映像を作る際、「ギャップ」とともにコンセプトにしたのが「実は夢だった」という設定。特に1話ではエンディングの最後に跳び起きる光生の姿が映し出され、「光生が夢の中で自分がカッコよく、モテていて、ふと起きたら現実だったっていうのがオチ」と明かした。
清水プロデューサーは、今回のエンディングに「(キャストは)驚いていた。まさか!だったと思います」と振り返る。ダンスのサンプルをDVDで渡して練習してもらい、3日ほどのリハーサルをして、最終話までの映像を1日で撮影した。4人とも「(ダンスが)得意だとは思っていないと思うけれど、さすが、みなさん役者さん。ちゃんと(練習を)やってきてくれるし、演じるって思ってやってくれているのが大きい」といい、踊れずに困るなどの問題はなかったという。
一方で「みんなノリノリ。からみのシーンとか、大人っぽいシーンとかは、そこまでいかなくてもいいのにっていう感じだった」といい、放送されている以上にセクシーな場面も撮影されたようだ。「表に出せない映像が、お宝映像として残っています。僕らも視聴者に出していいのかどうか分からないと思っているので、お蔵入りしています。(放送されている)あんなレベルじゃないです」と苦笑いで明かす。
また、回を重ねるごとにエンディングへの注目度が高まっていることから、現在、未定ながらも「もうちょっと映像を増やそうか……という話をしています。せっかくだからもうちょっとあっと驚かせる仕掛けをしたい」と話す。後半にいくにしたがって、より刺激的にしていく方がいいのかなど、「実はまだ悩んでいます」といい、今後に期待が高まる。
ドラマは、初回で光生と結夏が離婚。それぞれの実家に離婚したことを告げられぬまま、2人は同居し続けている。また新婚の灯里は、諒の浮気に感づきながらも、素知らぬふりをしていたが、諒が婚姻届を出していなかったことを知り、その関係に変化が訪れようとしている。

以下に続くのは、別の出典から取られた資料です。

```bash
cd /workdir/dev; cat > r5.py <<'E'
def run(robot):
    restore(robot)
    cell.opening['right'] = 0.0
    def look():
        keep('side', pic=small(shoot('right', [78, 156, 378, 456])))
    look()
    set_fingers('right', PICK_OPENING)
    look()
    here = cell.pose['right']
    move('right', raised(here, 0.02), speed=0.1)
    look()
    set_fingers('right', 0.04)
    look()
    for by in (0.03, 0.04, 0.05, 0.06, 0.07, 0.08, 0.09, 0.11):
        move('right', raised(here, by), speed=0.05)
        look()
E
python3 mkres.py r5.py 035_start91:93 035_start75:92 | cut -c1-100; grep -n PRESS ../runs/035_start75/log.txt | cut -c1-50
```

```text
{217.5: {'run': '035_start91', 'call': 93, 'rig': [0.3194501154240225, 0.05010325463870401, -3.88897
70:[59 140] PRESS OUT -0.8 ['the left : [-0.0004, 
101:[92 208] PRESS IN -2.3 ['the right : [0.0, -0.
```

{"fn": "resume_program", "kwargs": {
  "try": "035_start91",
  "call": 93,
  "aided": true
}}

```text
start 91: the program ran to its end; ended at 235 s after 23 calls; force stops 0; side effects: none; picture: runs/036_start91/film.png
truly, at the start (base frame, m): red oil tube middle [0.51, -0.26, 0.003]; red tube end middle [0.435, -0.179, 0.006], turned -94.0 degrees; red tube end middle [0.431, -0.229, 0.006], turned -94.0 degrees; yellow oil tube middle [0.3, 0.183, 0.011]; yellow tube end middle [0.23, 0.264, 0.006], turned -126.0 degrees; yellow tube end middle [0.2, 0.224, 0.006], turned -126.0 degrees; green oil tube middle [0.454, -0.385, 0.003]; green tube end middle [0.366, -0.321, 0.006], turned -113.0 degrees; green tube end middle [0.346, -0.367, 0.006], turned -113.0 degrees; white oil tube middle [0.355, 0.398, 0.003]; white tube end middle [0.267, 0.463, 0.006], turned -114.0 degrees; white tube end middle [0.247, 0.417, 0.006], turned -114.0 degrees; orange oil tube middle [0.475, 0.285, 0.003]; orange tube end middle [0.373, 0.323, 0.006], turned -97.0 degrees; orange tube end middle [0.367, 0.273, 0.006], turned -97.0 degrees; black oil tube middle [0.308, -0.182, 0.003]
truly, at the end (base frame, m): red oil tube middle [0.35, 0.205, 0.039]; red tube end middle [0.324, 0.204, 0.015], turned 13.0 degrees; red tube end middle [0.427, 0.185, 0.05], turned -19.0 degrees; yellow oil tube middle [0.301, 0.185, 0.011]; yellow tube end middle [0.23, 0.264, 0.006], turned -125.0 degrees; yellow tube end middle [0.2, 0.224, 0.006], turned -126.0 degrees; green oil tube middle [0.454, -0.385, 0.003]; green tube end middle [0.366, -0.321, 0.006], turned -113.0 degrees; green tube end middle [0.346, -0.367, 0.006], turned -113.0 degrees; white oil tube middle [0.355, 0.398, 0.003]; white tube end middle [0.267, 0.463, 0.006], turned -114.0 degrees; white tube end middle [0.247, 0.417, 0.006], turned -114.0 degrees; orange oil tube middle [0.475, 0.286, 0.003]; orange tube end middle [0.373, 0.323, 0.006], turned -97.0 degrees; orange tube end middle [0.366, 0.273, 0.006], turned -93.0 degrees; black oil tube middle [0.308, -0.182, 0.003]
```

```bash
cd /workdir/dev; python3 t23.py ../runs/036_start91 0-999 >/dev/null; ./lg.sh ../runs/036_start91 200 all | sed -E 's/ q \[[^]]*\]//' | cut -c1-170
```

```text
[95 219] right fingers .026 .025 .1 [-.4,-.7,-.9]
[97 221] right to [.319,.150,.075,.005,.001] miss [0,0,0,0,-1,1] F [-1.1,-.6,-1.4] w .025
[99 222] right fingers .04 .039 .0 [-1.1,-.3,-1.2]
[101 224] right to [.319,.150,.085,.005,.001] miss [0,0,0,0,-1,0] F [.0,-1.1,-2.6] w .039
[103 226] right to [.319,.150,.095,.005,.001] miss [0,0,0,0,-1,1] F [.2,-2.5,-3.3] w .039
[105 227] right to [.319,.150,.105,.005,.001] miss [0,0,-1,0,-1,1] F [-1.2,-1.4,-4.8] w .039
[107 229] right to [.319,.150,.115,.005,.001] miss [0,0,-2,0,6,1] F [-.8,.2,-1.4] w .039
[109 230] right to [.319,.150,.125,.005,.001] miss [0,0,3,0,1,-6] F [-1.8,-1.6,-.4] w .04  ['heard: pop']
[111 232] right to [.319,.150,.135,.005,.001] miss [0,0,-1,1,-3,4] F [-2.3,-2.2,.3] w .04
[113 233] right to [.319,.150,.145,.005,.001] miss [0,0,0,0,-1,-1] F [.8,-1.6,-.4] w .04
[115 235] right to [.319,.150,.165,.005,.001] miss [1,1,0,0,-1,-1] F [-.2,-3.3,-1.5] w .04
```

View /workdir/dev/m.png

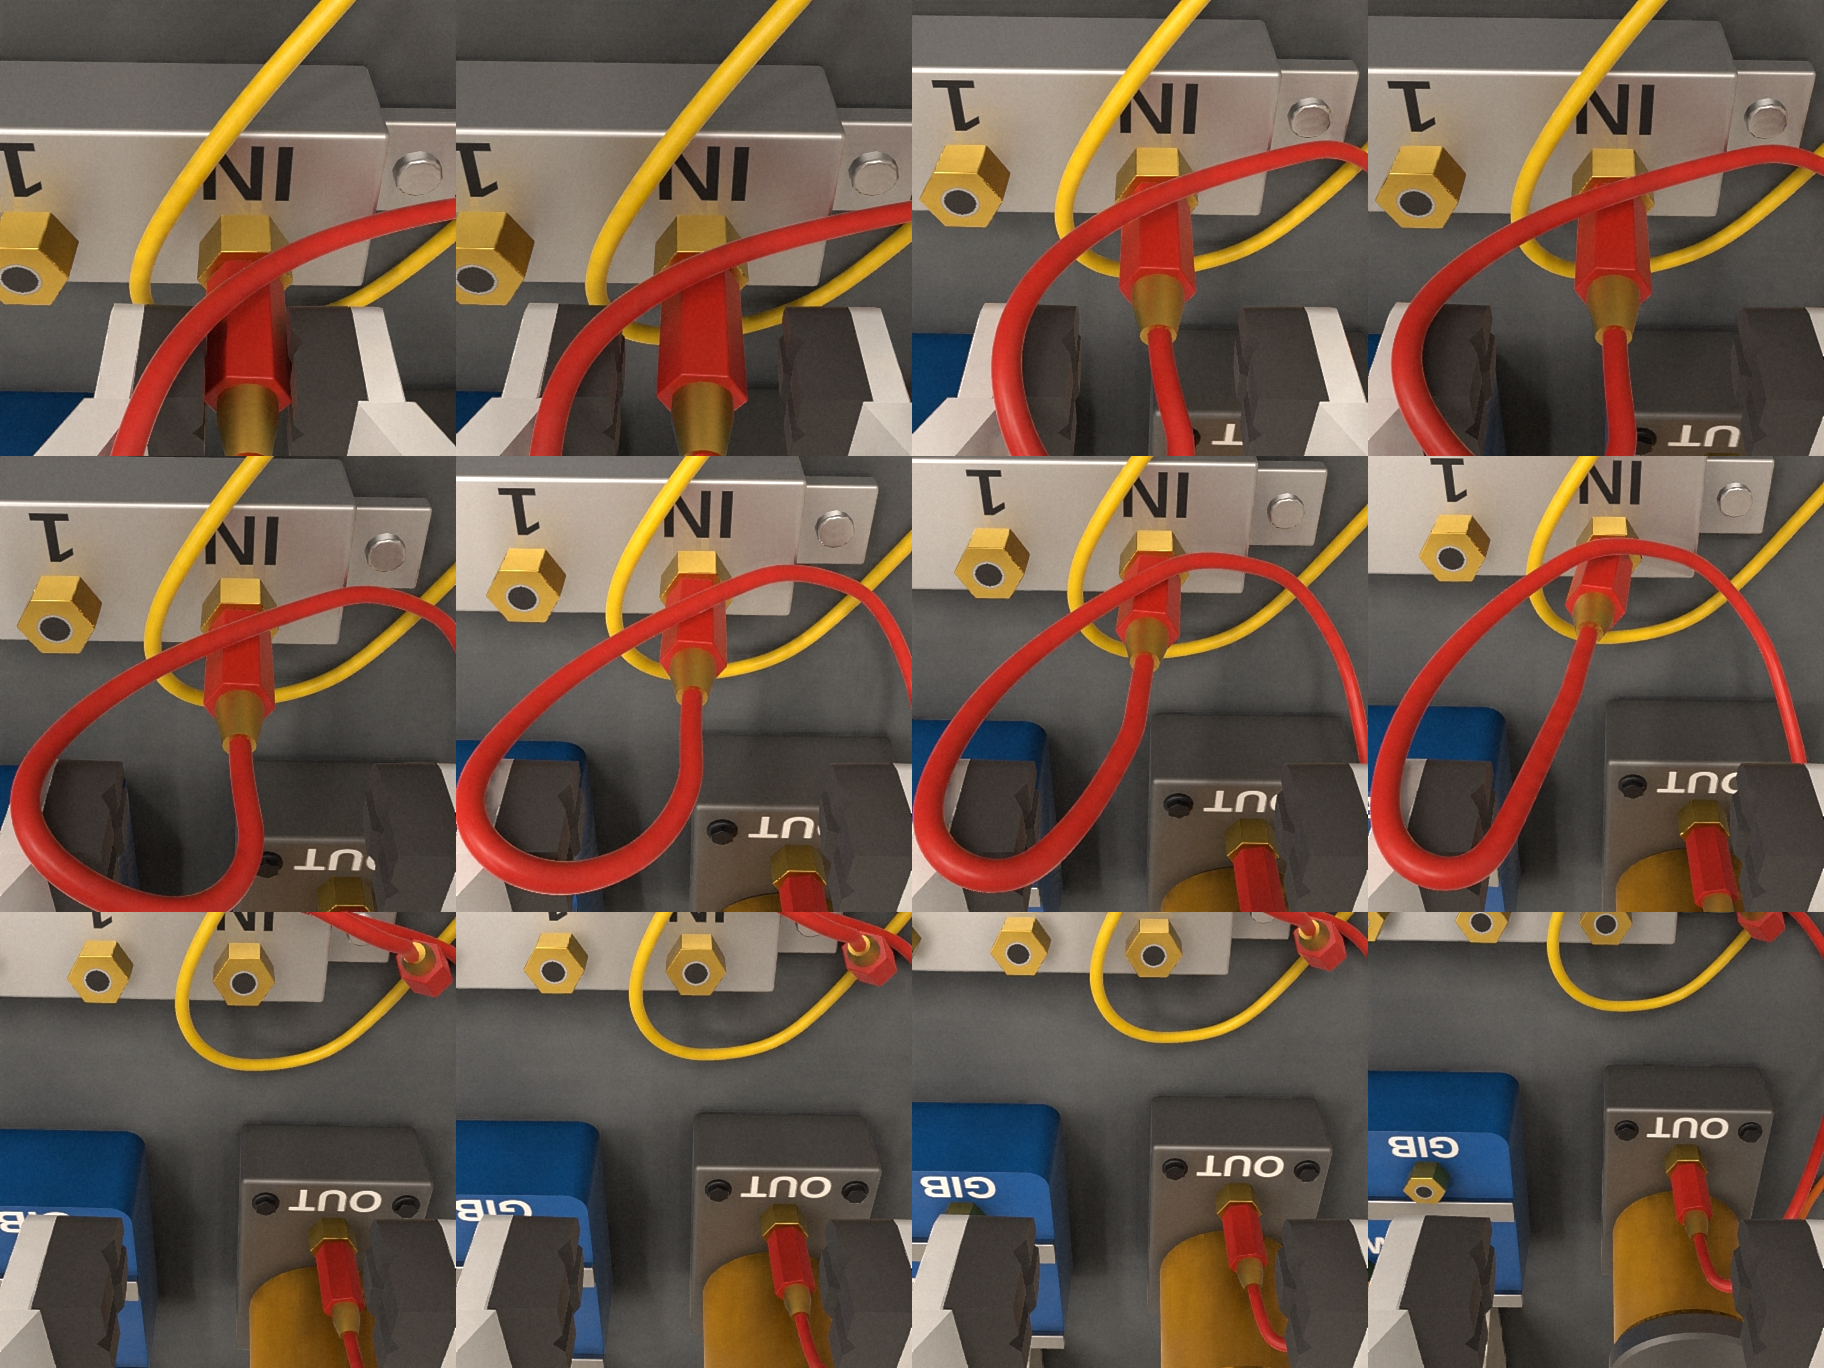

現在、9話までの構想はあるというが、その後、最終話の展開は「決めていない」という。「光生、結夏、灯里、諒が、離婚というものを経験したから人間として一歩成長できたというところが表現できればいい」と考えており、「最高の離婚」というタイトルには「離婚しなければ彼(光生)は何も変わらなかった。成長は離婚を経験したからだと思っていたい。だったら離婚って、実は最高なんじゃないか」という思いが込められている。
今後は「光生と結夏がなぜ結婚して、なぜ離婚したのかという濱崎家のことがだんだん明らかになっていきます。逆に婚姻届を出していなかった上原夫妻は、2人の関係性がだんだんとぎくしゃくしていく。そこを楽しんでいただければ」と話している。